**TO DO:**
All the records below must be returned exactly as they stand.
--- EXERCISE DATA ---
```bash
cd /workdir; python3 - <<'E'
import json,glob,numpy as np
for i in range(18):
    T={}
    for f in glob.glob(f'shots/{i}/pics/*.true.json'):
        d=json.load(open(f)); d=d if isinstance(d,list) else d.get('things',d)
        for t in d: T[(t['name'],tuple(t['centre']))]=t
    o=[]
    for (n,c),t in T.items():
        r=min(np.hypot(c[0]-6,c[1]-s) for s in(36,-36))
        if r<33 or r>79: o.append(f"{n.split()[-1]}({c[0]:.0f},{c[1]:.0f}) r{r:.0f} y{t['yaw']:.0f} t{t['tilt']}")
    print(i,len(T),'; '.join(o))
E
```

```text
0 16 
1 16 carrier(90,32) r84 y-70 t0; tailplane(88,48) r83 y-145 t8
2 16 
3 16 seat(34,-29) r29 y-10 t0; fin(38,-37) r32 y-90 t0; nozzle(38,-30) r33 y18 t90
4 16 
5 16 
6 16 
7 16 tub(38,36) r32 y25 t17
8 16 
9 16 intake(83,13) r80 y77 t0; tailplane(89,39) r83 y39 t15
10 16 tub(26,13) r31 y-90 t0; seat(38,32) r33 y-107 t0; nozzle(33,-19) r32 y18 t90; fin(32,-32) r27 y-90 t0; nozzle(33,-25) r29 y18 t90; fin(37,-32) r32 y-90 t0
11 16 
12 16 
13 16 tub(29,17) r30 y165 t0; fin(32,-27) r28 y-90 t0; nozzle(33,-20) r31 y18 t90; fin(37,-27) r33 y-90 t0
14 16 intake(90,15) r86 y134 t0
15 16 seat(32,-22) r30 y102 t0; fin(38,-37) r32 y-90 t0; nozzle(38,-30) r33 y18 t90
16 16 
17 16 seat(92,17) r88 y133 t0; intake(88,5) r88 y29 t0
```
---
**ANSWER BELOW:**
```bash
cd /workdir; python3 - <<'E'
import json,glob,numpy as np
for i in range(18):
    T={}
    for f in glob.glob(f'shots/{i}/pics/*.true.json'):
        d=json.load(open(f)); d=d if isinstance(d,list) else d.get('things',d)
        for t in d: T[(t['name'],tuple(t['centre']))]=t
    o=[]
    for (n,c),t in T.items():
        r=min(np.hypot(c[0]-6,c[1]-s) for s in(36,-36))
        if r<33 or r>79: o.append(f"{n.split()[-1]}({c[0]:.0f},{c[1]:.0f}) r{r:.0f} y{t['yaw']:.0f} t{t['tilt']}")
    print(i,len(T),'; '.join(o))
E
```

```text
0 16 
1 16 carrier(90,32) r84 y-70 t0; tailplane(88,48) r83 y-145 t8
2 16 
3 16 seat(34,-29) r29 y-10 t0; fin(38,-37) r32 y-90 t0; nozzle(38,-30) r33 y18 t90
4 16 
5 16 
6 16 
7 16 tub(38,36) r32 y25 t17
8 16 
9 16 intake(83,13) r80 y77 t0; tailplane(89,39) r83 y39 t15
10 16 tub(26,13) r31 y-90 t0; seat(38,32) r33 y-107 t0; nozzle(33,-19) r32 y18 t90; fin(32,-32) r27 y-90 t0; nozzle(33,-25) r29 y18 t90; fin(37,-32) r32 y-90 t0
11 16 
12 16 
13 16 tub(29,17) r30 y165 t0; fin(32,-27) r28 y-90 t0; nozzle(33,-20) r31 y18 t90; fin(37,-27) r33 y-90 t0
14 16 intake(90,15) r86 y134 t0
15 16 seat(32,-22) r30 y102 t0; fin(38,-37) r32 y-90 t0; nozzle(38,-30) r33 y18 t90
16 16 
17 16 seat(92,17) r88 y133 t0; intake(88,5) r88 y29 t0
```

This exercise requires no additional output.